Oui. De nombreux bâtiments construits pendant la colonisation - écoles, hôpitaux, gares, ports - existent encore. À Alger, Oran ou Constantine, les villas de style colonial sont parfois habitées, parfois transformées en musées ou en espaces culturels. Les enseignes en français sur les marchés, les fontaines publiques, les cimetières abandonnés : ce sont autant de traces concrètes de leur présence.
Les descendants des Pieds-Rouges visitent-ils encore l’Algérie ?
Oui, de plus en plus.
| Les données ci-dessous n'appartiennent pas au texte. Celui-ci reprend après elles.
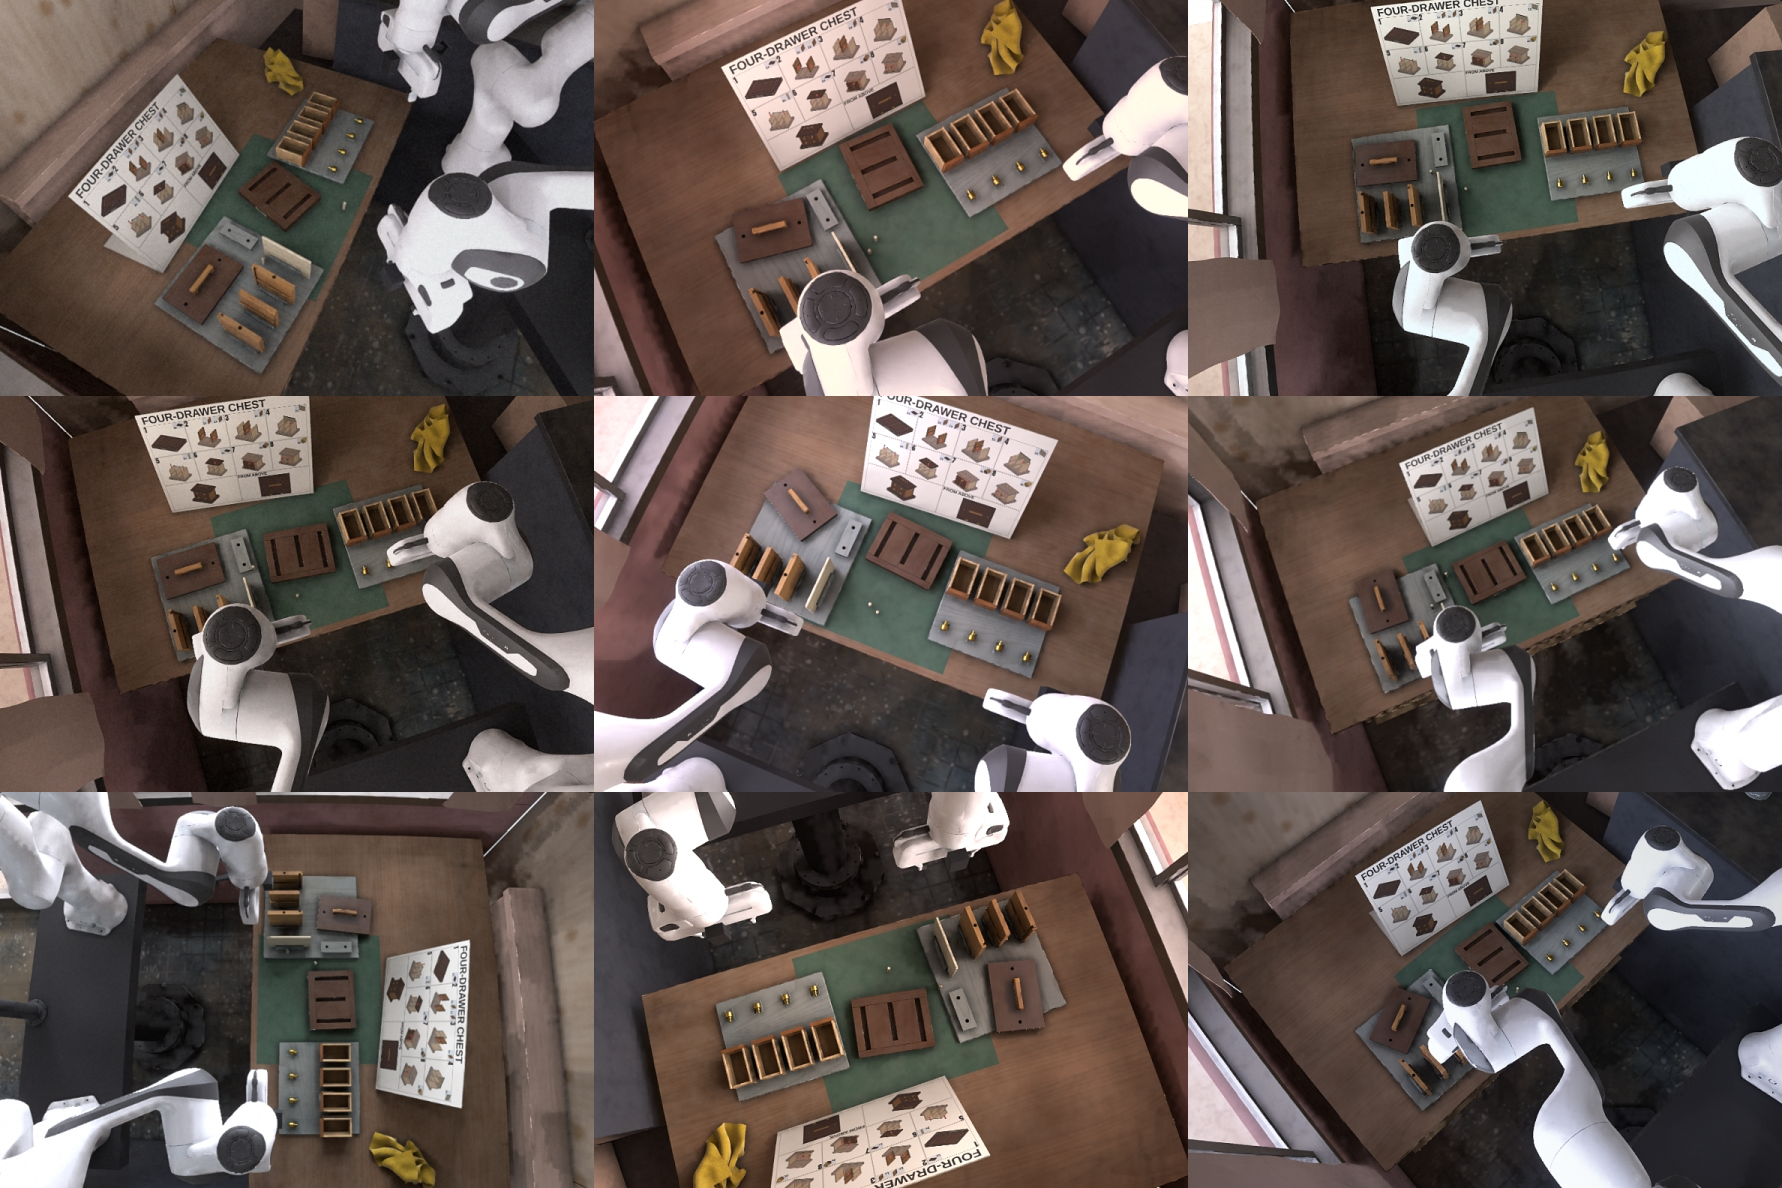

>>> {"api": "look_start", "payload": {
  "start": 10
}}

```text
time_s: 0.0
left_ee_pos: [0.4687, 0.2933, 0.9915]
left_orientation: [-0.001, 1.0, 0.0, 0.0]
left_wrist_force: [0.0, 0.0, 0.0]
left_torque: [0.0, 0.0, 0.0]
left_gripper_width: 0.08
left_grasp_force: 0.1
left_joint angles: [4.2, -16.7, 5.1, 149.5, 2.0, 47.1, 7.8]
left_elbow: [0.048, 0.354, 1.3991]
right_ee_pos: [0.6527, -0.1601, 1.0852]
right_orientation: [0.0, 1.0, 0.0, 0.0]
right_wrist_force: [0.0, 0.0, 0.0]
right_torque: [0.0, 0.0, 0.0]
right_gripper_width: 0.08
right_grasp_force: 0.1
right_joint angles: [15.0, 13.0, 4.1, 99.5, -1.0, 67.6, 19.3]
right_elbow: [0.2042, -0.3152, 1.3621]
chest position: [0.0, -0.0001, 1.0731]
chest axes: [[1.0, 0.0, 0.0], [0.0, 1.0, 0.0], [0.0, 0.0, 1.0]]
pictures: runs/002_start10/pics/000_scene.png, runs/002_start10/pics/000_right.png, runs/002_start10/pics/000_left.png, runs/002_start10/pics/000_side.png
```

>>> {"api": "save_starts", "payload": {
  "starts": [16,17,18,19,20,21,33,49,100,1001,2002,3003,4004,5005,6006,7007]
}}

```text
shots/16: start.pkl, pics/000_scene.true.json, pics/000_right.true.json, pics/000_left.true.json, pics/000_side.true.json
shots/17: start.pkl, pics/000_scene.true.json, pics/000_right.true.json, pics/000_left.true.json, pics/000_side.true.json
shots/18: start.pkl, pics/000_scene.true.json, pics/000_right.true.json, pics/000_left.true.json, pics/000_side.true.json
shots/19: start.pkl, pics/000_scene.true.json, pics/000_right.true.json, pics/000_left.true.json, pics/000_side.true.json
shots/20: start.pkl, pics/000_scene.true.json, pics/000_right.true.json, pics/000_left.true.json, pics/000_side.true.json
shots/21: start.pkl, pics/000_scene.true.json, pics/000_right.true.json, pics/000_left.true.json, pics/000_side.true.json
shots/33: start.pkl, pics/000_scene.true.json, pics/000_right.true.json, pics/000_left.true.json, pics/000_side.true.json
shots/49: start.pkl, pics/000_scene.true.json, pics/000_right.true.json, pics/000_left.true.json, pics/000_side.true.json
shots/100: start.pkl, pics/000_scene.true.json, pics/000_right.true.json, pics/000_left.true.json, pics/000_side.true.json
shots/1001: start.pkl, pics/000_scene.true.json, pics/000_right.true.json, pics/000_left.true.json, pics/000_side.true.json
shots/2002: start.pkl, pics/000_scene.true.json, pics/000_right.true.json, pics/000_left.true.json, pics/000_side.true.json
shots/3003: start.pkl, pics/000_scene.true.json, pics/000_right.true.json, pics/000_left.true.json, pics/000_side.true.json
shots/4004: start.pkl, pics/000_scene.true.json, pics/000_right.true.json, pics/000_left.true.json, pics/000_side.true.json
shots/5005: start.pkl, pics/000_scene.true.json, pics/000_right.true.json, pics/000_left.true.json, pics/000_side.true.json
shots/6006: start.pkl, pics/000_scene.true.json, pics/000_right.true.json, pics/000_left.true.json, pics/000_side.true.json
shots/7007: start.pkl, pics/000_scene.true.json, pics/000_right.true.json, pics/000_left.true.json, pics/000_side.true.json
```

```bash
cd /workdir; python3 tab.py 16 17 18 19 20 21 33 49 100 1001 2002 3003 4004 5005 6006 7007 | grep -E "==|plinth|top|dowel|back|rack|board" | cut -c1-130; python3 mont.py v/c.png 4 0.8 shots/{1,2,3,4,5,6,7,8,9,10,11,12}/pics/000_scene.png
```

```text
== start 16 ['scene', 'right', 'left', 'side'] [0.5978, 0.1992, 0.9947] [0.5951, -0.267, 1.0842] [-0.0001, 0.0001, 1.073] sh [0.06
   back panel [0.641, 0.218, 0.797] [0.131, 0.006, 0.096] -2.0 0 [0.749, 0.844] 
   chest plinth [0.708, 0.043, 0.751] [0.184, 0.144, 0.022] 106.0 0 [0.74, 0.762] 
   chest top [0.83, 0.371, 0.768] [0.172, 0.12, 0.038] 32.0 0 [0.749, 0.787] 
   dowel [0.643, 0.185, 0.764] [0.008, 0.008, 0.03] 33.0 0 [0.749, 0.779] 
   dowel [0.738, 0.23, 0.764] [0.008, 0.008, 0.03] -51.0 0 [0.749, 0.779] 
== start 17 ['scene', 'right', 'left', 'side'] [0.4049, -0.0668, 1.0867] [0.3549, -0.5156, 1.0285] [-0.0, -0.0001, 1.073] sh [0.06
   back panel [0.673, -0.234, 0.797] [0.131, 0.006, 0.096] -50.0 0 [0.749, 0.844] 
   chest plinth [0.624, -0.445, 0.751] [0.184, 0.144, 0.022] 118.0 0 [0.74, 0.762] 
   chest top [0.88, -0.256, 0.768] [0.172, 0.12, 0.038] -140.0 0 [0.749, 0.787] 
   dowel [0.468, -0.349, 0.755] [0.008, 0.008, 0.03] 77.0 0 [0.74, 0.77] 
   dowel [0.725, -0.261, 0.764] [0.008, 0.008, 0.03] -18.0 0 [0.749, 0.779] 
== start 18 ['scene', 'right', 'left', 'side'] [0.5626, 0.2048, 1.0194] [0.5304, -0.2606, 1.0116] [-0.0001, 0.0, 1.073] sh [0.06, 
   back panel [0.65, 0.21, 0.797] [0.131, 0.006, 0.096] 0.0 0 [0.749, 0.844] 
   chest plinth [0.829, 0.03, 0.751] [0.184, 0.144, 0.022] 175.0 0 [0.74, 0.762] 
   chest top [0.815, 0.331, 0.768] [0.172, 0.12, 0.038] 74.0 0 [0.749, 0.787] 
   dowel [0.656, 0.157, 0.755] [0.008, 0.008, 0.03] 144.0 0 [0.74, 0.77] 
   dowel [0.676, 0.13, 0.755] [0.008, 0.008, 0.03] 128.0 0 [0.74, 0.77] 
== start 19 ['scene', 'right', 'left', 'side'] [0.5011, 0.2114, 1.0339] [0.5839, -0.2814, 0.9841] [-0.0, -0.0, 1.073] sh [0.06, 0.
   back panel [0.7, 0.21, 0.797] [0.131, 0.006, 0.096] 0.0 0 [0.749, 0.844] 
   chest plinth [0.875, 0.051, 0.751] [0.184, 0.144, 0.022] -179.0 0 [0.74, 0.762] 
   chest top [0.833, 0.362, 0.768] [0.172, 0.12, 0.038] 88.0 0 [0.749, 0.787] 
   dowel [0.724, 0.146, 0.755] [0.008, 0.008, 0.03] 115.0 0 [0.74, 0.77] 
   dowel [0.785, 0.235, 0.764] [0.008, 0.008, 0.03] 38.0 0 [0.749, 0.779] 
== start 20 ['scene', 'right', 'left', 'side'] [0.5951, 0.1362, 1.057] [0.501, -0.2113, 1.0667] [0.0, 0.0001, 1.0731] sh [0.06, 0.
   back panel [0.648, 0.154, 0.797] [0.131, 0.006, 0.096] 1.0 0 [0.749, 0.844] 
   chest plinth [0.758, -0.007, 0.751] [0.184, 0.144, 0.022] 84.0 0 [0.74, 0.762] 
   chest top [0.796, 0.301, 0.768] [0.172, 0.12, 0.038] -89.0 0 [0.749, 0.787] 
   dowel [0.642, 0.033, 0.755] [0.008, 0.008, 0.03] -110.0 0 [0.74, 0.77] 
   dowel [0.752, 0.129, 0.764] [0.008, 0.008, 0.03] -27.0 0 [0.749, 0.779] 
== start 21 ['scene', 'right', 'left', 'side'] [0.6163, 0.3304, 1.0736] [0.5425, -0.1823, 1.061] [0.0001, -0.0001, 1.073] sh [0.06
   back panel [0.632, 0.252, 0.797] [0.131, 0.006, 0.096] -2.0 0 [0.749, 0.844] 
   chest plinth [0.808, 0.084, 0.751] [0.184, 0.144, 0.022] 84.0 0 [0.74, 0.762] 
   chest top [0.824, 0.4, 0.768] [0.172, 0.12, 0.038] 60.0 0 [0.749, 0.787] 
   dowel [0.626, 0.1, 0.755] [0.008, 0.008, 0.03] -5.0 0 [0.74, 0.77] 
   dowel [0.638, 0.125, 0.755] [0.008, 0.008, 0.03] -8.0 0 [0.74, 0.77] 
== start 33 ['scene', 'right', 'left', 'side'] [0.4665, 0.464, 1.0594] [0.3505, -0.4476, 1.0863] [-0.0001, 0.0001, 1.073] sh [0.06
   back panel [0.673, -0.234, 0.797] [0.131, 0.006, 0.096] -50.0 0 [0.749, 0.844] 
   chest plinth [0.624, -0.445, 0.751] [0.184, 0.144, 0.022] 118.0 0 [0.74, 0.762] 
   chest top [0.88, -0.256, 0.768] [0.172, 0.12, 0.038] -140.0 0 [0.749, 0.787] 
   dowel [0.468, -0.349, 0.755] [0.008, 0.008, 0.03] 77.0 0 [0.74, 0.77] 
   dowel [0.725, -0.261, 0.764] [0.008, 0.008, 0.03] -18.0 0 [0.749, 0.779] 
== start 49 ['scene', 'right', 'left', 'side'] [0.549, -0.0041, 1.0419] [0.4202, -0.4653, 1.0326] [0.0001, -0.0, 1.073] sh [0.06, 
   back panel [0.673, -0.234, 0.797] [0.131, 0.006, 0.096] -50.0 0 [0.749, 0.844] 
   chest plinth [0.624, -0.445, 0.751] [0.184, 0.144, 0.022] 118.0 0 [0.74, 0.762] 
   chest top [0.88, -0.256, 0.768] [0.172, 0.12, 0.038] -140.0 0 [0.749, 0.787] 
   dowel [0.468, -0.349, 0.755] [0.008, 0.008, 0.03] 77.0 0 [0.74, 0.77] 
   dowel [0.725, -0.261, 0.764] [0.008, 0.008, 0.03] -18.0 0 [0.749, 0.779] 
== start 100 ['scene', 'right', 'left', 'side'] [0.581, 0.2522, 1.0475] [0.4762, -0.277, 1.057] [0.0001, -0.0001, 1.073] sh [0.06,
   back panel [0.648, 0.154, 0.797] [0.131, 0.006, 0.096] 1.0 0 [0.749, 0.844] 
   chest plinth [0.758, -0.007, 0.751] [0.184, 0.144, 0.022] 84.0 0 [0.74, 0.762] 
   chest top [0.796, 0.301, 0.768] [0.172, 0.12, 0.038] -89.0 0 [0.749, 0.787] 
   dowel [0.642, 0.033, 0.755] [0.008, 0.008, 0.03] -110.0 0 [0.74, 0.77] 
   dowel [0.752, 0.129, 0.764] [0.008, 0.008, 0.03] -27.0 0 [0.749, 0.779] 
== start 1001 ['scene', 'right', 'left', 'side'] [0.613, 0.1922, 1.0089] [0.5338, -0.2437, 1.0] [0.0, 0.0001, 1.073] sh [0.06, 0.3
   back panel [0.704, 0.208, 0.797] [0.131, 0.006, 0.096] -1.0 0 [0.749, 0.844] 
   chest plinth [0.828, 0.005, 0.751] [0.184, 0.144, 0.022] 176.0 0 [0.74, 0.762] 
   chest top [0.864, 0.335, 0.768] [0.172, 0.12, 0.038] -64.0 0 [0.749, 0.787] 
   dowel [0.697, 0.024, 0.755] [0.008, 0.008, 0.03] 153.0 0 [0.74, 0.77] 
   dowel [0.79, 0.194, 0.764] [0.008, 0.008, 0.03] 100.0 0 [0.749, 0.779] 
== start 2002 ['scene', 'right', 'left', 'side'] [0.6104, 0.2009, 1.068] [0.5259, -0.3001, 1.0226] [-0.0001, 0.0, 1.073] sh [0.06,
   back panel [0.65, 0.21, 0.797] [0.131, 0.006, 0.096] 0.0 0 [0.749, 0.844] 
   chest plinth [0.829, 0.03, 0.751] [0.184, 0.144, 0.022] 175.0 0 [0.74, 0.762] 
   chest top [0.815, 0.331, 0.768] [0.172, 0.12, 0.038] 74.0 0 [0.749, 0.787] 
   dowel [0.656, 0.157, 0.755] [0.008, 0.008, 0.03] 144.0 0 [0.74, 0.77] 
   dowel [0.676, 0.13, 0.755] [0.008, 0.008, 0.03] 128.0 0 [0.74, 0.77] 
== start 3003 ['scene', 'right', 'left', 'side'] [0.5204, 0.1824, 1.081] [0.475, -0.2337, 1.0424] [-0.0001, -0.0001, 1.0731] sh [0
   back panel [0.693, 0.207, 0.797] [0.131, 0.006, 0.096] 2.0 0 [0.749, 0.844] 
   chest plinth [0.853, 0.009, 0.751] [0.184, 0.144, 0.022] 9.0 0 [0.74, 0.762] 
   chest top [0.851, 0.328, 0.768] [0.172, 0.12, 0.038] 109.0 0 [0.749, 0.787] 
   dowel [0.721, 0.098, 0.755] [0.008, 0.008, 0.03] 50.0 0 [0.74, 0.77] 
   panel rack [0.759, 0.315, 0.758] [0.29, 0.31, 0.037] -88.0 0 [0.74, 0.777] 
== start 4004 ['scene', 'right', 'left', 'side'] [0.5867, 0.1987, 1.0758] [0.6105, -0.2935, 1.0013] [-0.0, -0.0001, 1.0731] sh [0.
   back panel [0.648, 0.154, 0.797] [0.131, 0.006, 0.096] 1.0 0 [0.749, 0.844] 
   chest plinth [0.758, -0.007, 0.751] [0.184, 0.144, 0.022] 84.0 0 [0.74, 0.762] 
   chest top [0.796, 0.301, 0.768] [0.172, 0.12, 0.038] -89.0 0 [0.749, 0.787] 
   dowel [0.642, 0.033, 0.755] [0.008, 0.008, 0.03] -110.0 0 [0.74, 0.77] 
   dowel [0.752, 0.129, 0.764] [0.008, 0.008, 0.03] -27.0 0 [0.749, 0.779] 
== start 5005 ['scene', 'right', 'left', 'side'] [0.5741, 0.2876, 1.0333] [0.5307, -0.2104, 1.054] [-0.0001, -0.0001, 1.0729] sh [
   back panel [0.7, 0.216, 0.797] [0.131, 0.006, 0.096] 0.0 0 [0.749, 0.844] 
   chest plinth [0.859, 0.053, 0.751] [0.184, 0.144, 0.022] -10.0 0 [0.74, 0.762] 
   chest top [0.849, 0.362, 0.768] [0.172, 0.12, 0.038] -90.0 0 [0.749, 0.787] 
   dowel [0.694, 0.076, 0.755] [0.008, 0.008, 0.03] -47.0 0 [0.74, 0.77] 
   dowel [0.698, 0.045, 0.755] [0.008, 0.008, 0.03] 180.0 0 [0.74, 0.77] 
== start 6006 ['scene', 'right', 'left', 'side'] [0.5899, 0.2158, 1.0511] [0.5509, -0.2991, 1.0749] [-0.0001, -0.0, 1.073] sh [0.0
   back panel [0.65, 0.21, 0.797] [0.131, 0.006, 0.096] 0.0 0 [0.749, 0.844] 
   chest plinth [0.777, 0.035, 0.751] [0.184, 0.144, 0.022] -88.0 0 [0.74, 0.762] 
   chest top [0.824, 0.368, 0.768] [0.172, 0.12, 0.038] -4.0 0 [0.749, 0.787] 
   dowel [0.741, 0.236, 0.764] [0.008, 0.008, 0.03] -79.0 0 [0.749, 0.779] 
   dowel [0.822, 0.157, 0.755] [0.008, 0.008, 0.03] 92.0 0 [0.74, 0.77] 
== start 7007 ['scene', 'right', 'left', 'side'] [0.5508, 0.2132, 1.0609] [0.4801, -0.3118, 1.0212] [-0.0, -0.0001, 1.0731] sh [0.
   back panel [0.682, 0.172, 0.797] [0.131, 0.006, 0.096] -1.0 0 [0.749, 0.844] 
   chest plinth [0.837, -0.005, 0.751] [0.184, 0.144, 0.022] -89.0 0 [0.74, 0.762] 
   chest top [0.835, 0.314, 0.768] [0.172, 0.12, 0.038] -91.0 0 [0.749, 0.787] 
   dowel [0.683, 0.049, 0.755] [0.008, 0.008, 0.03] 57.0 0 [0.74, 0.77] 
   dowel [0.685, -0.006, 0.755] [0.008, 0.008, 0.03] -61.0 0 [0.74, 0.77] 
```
Des associations en France, comme "Les Enfants d’Algérie", organisent des voyages pour retrouver les maisons d’origine, les écoles, les cimetières familiaux. Beaucoup de ces personnes, âgées de 60 à 80 ans, veulent comprendre leur passé, rencontrer des Algériens qui ont connu leurs parents, ou simplement poser un pied sur cette terre qu’ils n’ont jamais oubliée.
Comment l’Algérie perçoit-elle aujourd’hui l’héritage des Pieds-Rouges ?
La perception est nuancée. Officiellement, l’État algérien se concentre sur la mémoire de la lutte pour l’indépendance. Mais localement, beaucoup de gens reconnaissent que les Pieds-Rouges ont aussi construit des infrastructures, des écoles, des hôpitaux. Certains les considèrent comme des voisins d’autrefois, pas comme des ennemis. Des projets de préservation du patrimoine architectural colonial émergent, souvent portés par des jeunes Algériens intéressés par l’histoire complexe de leur pays.